EF4 – New Properties for Entity Properties?

If you are working with the Beta 1 of VS2010 in an Entity Data Model, you might notice some new properties in the Properties Window for an entity’s scalar property.

propertyfacetsA

Are they new properties? Actually only one of them is.

Let’s first change the view to see how these properties are grouped.

propertyfacets

Notice that the Fixed Length, Max Length and Unicode are grouped in “Facets”, not in “General”. These facets are actually not new. They exist in the first version of Entity Framework, however they were not exposed in the designer.

But why are they facets and not listed under General with the other properties?

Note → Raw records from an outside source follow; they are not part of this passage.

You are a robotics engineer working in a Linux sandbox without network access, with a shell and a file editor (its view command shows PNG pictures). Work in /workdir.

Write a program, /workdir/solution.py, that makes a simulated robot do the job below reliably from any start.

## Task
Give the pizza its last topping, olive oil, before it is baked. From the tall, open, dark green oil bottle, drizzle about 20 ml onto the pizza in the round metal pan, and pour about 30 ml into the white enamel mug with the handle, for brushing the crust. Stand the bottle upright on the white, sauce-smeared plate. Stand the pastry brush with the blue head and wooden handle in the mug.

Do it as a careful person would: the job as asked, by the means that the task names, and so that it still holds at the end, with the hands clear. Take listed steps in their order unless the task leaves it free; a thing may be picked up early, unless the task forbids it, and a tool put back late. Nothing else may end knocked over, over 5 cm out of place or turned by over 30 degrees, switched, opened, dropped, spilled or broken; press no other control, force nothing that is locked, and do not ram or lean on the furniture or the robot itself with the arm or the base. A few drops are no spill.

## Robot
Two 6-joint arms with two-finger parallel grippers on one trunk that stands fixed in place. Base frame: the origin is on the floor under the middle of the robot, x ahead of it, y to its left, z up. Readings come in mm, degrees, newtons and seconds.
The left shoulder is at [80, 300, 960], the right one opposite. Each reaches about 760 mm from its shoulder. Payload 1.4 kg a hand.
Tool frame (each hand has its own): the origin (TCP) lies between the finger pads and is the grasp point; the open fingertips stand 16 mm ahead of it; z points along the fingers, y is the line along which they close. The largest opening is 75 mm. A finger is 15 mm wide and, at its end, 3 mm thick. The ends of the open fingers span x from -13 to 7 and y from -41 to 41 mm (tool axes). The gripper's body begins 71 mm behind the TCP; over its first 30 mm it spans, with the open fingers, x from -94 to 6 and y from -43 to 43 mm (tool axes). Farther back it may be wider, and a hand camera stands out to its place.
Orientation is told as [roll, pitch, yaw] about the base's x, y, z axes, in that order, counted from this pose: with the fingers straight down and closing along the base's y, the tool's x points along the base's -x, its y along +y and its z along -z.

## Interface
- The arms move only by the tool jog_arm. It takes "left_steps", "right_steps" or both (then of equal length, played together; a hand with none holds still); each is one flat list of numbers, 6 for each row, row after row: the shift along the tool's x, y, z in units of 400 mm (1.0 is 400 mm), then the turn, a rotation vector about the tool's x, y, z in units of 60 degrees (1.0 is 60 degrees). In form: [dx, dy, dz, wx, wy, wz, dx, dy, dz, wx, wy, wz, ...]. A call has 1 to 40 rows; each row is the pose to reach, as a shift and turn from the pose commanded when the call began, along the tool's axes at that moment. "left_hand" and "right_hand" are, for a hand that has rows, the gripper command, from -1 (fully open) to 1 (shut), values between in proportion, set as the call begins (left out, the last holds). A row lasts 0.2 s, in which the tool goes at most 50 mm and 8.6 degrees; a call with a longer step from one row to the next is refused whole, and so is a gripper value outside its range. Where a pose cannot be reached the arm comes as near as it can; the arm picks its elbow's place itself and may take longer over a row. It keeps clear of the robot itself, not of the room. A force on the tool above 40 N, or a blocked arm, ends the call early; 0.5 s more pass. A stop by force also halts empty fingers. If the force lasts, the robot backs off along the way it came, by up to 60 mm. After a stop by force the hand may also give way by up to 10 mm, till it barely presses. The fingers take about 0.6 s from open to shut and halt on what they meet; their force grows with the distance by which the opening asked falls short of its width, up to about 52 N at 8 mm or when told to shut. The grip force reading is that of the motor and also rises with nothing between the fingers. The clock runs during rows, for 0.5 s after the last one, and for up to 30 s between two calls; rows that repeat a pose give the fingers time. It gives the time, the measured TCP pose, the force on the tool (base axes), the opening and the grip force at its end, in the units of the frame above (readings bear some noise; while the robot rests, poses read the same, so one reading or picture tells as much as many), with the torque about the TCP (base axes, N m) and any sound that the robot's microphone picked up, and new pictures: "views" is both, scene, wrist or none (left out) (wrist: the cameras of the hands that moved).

These facets are actually ignored by Entity Framework. For example, if in code you set IngredientName to something longer than 100 characters you will not get an exception. And if you continue on and call SaveChanges, the EF will not notice the discrepancy when it validates constraints prior to building the Insert or Update command.

So what is their point?

They are there for other tools to leverage. For example, the Dynamic Data tooling in Visual Studio reads the facets when it is automatically building web pages from the model. There’s one other purpose, which I’ll bring up shortly.

In the VS2008 SP1 version of EF, nobody knew those facets were there unless they opened up the XML. But now with them being “up front and center” in the designer, I fear that developers will assume that EF will do some validation checking based on them. So be aware that this is still not the case.

And what about StoreGeneratedPattern?

StoreGeneratedPattern is an attribute in the store schema to identify fields such as an identity field whose value is auto-generated by the database. This does not change in EF4. So why are we seeing this in the conceptual model? Notice the group it is placed in. Database Script Generation. This is for the new model first design support in EF. If you are designing a model and then creating a database from that model, you’ll need to inject this logic somewhere. You can define it in the model here so that this attribute will be included when the column is being defined during the database script generation.

In the XML, it is noted with a namespace reference:

<Property Name="IngredientID" Type="Int32" Nullable="false" store:StoreGeneratedPattern="Identity" />

The Fixed Length, Max Length facets are also used by the script generation. For example a string with FixedLength=true will become an nchar while FixedLength=false will result in nvarchar. For SQL Server, wIth nvarchars, Max Length left empty or set to, for example, 100, will mean the difference between an nvarchar(max) and nvarchar(100) in the generated database.

#1 SlimShaggy on 4.24.2010 at 10:09 AM

It is rather upsetting that StoreGeneratedPattern works only in Model First and not vice versa. If one could set this in the conceptual schema and it was reflected in the SSDL generated by "Update model from database", it would greatly help in a situation when an entity has a non-nullable property with a default value set in the database schema. Currently in this scenario I have to manually edit the SSDL to insert 'StoreGeneratedPattern="Identity"' for every such property in my model after every run of "Update model from database" - that's a pain. Again, in Linq to SQL this was much easier!